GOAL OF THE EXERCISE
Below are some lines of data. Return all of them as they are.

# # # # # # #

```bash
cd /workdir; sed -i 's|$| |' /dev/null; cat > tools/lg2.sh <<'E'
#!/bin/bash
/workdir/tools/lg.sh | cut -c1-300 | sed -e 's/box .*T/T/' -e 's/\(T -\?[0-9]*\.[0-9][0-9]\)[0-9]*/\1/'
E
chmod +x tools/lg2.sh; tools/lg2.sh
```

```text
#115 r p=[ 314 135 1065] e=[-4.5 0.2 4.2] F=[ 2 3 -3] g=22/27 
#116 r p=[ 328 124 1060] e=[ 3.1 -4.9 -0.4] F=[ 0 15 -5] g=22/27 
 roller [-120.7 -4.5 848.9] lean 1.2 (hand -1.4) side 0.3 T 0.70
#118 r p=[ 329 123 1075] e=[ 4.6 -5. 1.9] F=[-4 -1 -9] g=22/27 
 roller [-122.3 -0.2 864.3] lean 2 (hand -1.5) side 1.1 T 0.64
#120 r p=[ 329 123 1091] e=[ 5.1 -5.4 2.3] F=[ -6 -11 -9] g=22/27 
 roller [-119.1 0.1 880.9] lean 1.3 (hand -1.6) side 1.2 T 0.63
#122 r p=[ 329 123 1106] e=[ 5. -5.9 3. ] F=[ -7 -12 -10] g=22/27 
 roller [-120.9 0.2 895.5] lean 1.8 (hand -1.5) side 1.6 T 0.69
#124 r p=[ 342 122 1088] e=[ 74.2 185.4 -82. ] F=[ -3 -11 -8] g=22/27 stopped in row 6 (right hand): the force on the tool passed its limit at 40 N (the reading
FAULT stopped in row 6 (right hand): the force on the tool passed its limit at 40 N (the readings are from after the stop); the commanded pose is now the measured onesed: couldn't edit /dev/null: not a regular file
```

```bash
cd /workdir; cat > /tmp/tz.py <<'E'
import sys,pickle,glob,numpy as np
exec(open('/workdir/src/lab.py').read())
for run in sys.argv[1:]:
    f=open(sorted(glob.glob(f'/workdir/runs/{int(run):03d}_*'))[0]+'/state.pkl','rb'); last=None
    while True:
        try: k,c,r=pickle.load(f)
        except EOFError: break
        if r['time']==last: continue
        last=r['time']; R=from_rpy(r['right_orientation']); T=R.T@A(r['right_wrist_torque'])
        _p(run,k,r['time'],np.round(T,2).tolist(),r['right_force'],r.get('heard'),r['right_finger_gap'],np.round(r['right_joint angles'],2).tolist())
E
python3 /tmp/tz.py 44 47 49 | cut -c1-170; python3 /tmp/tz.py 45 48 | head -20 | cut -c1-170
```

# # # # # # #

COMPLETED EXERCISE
```bash
cd /workdir; sed -i 's|$| |' /dev/null; cat > tools/lg2.sh <<'E'
#!/bin/bash
/workdir/tools/lg.sh | cut -c1-300 | sed -e 's/box .*T/T/' -e 's/\(T -\?[0-9]*\.[0-9][0-9]\)[0-9]*/\1/'
E
chmod +x tools/lg2.sh; tools/lg2.sh
```

```text
#115 r p=[ 314 135 1065] e=[-4.5 0.2 4.2] F=[ 2 3 -3] g=22/27 
#116 r p=[ 328 124 1060] e=[ 3.1 -4.9 -0.4] F=[ 0 15 -5] g=22/27 
 roller [-120.7 -4.5 848.9] lean 1.2 (hand -1.4) side 0.3 T 0.70
#118 r p=[ 329 123 1075] e=[ 4.6 -5. 1.9] F=[-4 -1 -9] g=22/27 
 roller [-122.3 -0.2 864.3] lean 2 (hand -1.5) side 1.1 T 0.64
#120 r p=[ 329 123 1091] e=[ 5.1 -5.4 2.3] F=[ -6 -11 -9] g=22/27 
 roller [-119.1 0.1 880.9] lean 1.3 (hand -1.6) side 1.2 T 0.63
#122 r p=[ 329 123 1106] e=[ 5. -5.9 3. ] F=[ -7 -12 -10] g=22/27 
 roller [-120.9 0.2 895.5] lean 1.8 (hand -1.5) side 1.6 T 0.69
#124 r p=[ 342 122 1088] e=[ 74.2 185.4 -82. ] F=[ -3 -11 -8] g=22/27 stopped in row 6 (right hand): the force on the tool passed its limit at 40 N (the reading
FAULT stopped in row 6 (right hand): the force on the tool passed its limit at 40 N (the readings are from after the stop); the commanded pose is now the measured onesed: couldn't edit /dev/null: not a regular file
```

```bash
cd /workdir; cat > /tmp/tz.py <<'E'
import sys,pickle,glob,numpy as np
exec(open('/workdir/src/lab.py').read())
for run in sys.argv[1:]:
    f=open(sorted(glob.glob(f'/workdir/runs/{int(run):03d}_*'))[0]+'/state.pkl','rb'); last=None
    while True:
        try: k,c,r=pickle.load(f)
        except EOFError: break
        if r['time']==last: continue
        last=r['time']; R=from_rpy(r['right_orientation']); T=R.T@A(r['right_wrist_torque'])
        _p(run,k,r['time'],np.round(T,2).tolist(),r['right_force'],r.get('heard'),r['right_finger_gap'],np.round(r['right_joint angles'],2).tolist())
E
python3 /tmp/tz.py 44 47 49 | cut -c1-170; python3 /tmp/tz.py 45 48 | head -20 | cut -c1-170
```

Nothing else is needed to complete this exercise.